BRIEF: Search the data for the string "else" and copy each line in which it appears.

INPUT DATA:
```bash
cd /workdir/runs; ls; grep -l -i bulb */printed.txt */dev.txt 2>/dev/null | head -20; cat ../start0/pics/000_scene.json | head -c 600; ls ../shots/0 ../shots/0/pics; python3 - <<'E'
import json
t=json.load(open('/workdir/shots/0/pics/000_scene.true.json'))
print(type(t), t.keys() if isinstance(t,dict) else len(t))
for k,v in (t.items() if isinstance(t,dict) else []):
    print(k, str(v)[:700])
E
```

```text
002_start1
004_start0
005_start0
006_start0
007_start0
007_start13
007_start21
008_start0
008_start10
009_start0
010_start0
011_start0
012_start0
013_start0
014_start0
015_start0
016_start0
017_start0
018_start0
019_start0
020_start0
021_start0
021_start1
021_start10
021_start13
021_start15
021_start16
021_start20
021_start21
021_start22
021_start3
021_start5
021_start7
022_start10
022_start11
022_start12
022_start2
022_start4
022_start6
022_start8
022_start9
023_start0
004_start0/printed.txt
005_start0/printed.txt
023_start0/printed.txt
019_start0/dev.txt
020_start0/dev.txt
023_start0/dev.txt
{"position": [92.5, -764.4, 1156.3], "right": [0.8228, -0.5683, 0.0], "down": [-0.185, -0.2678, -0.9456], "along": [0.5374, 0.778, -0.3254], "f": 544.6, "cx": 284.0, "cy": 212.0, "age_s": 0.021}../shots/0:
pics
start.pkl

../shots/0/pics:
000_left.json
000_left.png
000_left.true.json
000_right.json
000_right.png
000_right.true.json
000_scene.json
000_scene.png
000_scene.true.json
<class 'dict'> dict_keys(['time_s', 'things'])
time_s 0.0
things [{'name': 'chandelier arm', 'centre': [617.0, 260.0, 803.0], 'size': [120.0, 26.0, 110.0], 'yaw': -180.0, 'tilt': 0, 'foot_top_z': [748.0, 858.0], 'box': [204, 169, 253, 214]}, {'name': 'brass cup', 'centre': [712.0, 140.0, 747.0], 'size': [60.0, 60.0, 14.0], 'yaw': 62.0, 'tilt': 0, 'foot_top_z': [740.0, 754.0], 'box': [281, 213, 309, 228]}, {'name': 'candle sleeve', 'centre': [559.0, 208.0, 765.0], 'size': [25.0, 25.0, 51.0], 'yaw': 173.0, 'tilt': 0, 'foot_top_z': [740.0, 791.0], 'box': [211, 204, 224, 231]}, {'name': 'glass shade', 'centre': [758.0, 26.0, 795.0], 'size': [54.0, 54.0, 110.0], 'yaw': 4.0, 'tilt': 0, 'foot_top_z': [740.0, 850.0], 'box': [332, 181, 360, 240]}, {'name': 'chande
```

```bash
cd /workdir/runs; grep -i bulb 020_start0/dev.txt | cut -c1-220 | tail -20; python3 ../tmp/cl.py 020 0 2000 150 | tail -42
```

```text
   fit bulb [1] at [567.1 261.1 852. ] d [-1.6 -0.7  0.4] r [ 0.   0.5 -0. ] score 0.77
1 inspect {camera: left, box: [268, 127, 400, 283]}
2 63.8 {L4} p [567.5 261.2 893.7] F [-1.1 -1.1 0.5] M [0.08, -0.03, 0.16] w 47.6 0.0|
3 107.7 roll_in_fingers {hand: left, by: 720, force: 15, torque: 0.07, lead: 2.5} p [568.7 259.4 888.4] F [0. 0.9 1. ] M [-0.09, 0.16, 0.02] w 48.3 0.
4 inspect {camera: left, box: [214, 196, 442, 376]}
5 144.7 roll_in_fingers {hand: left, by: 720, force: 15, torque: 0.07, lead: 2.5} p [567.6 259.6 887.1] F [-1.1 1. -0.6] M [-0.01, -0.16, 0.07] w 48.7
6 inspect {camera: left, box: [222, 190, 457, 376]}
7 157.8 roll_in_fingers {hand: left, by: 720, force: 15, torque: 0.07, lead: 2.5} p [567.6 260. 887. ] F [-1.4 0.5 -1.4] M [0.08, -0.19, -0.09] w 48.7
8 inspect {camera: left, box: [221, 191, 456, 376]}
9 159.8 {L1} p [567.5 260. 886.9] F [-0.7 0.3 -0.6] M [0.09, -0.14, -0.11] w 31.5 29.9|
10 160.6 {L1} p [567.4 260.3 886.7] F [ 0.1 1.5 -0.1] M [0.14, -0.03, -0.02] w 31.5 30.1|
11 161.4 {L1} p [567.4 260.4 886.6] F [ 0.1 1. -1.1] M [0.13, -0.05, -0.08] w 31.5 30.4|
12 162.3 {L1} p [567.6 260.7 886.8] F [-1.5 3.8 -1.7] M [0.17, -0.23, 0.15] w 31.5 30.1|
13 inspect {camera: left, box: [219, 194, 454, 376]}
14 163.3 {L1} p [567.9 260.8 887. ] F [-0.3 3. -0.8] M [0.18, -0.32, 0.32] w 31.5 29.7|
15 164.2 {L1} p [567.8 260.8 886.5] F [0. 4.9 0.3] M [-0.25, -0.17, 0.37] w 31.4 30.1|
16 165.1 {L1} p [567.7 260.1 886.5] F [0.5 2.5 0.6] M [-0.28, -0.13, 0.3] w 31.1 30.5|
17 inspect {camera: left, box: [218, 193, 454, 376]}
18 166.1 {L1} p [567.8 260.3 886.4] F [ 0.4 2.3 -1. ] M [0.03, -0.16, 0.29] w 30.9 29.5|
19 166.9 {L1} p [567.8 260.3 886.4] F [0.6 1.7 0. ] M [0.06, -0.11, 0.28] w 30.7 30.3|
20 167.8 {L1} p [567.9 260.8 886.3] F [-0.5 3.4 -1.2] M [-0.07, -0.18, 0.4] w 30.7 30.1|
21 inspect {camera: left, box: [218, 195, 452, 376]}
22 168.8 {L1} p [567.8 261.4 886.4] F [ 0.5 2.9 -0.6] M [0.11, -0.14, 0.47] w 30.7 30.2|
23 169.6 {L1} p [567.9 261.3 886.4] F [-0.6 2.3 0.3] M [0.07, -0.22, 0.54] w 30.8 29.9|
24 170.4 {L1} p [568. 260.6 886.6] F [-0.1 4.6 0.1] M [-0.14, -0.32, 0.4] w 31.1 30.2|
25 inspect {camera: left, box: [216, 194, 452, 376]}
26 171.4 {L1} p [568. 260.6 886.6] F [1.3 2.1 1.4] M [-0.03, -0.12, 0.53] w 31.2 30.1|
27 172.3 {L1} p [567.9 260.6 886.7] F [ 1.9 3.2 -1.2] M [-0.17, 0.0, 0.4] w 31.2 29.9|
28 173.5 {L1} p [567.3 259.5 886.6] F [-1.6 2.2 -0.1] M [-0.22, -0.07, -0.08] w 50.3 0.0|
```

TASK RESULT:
print(type(t), t.keys() if isinstance(t,dict) else len(t))
for k,v in (t.items() if isinstance(t,dict) else []):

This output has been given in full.